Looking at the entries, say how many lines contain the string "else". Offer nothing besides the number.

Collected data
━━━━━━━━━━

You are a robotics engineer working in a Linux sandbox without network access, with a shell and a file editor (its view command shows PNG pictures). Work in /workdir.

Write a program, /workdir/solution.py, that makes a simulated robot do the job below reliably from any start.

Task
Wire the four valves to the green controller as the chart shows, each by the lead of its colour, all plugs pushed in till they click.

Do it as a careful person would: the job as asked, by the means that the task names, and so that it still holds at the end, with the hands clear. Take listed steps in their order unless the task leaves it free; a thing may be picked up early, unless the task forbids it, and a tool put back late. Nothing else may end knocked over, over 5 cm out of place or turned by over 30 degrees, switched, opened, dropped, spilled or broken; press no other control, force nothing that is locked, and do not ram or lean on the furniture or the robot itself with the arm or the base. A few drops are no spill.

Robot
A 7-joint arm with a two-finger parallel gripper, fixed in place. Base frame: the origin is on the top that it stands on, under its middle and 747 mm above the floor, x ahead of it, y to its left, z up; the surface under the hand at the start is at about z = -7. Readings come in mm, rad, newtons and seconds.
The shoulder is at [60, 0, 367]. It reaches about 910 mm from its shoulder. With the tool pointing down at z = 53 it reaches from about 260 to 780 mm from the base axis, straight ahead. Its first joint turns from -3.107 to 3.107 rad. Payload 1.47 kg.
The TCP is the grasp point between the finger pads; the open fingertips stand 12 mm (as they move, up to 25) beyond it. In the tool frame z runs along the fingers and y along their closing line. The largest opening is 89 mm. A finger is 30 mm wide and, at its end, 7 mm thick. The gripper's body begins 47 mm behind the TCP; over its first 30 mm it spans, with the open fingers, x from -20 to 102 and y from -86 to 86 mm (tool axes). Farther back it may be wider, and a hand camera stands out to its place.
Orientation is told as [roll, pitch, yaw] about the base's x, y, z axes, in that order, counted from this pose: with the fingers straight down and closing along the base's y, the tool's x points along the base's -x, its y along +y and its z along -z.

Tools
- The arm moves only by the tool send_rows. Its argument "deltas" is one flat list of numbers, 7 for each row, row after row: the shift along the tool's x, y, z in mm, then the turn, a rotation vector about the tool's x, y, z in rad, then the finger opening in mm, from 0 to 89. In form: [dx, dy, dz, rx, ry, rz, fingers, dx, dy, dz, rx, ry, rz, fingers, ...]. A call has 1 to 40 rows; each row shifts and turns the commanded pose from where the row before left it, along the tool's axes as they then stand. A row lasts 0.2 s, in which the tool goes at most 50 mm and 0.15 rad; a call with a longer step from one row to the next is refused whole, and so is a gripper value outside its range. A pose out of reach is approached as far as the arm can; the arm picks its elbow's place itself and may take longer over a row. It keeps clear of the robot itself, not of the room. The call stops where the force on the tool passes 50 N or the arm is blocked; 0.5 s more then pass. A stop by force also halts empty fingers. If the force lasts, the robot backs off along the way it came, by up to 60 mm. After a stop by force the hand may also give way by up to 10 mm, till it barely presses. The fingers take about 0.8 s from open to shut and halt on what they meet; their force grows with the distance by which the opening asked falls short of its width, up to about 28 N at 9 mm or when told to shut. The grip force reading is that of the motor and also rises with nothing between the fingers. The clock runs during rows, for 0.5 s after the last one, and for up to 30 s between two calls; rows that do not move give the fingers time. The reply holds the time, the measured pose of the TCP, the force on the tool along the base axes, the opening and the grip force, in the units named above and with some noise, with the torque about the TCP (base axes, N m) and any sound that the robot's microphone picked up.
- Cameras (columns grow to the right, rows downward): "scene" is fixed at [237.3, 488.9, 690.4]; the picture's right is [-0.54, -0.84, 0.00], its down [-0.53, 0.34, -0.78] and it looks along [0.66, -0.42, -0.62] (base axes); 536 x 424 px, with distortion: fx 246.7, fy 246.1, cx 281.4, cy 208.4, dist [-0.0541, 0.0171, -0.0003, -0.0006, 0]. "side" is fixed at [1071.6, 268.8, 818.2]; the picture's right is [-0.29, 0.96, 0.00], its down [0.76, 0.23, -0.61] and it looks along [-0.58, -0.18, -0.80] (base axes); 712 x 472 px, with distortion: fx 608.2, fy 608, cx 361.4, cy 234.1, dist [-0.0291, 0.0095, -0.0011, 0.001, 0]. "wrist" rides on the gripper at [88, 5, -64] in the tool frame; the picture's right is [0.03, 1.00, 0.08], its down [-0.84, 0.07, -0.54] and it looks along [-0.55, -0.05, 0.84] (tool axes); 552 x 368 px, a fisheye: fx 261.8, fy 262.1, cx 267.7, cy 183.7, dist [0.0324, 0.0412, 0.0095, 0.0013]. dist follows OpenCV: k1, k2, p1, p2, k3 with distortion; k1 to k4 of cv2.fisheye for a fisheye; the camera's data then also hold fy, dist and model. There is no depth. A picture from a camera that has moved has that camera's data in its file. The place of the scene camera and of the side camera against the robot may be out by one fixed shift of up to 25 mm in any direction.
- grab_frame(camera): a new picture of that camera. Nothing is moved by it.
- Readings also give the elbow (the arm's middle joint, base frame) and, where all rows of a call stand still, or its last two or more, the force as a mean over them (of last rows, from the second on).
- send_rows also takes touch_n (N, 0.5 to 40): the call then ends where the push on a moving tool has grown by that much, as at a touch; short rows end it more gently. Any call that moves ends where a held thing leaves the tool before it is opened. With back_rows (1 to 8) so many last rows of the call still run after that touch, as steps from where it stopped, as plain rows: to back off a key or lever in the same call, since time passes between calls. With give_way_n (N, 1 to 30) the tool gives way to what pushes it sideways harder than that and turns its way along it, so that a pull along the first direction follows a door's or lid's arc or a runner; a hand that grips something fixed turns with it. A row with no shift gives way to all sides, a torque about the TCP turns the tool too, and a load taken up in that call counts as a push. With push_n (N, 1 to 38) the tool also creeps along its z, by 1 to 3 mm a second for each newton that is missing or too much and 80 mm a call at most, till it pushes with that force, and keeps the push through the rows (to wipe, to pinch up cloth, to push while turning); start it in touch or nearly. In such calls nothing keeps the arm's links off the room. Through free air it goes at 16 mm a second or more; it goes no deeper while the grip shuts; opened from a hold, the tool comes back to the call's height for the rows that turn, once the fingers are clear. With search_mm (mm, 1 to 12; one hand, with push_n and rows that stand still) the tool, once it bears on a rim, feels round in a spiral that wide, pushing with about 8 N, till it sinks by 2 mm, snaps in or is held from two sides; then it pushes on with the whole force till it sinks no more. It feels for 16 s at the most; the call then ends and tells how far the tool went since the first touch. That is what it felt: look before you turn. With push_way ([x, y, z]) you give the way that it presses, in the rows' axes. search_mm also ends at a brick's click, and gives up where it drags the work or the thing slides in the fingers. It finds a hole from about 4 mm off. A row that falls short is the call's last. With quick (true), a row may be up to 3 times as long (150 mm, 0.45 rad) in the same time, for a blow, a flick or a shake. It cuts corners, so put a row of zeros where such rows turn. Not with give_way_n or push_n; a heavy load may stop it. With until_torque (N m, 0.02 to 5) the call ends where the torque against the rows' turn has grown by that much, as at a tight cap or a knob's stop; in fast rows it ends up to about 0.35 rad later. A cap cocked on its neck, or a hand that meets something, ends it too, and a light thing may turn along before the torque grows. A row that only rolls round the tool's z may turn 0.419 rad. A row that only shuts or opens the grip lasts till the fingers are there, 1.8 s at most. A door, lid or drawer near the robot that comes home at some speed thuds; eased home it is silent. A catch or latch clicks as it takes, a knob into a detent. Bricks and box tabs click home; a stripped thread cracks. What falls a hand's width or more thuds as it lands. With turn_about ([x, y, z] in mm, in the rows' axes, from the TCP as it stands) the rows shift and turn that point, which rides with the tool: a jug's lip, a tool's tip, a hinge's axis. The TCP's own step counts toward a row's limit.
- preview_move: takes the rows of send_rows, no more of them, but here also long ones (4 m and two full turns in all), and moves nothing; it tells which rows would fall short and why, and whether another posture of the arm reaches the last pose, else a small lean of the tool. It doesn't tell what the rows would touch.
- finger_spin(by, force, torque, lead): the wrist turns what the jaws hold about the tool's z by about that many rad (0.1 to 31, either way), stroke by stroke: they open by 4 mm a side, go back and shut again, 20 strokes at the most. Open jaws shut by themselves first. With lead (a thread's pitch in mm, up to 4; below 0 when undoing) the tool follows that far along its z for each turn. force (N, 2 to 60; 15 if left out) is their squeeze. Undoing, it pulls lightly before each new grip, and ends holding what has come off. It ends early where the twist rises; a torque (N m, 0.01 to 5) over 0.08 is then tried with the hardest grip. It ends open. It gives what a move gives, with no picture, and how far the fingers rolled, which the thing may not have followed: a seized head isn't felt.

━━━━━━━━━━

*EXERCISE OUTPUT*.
2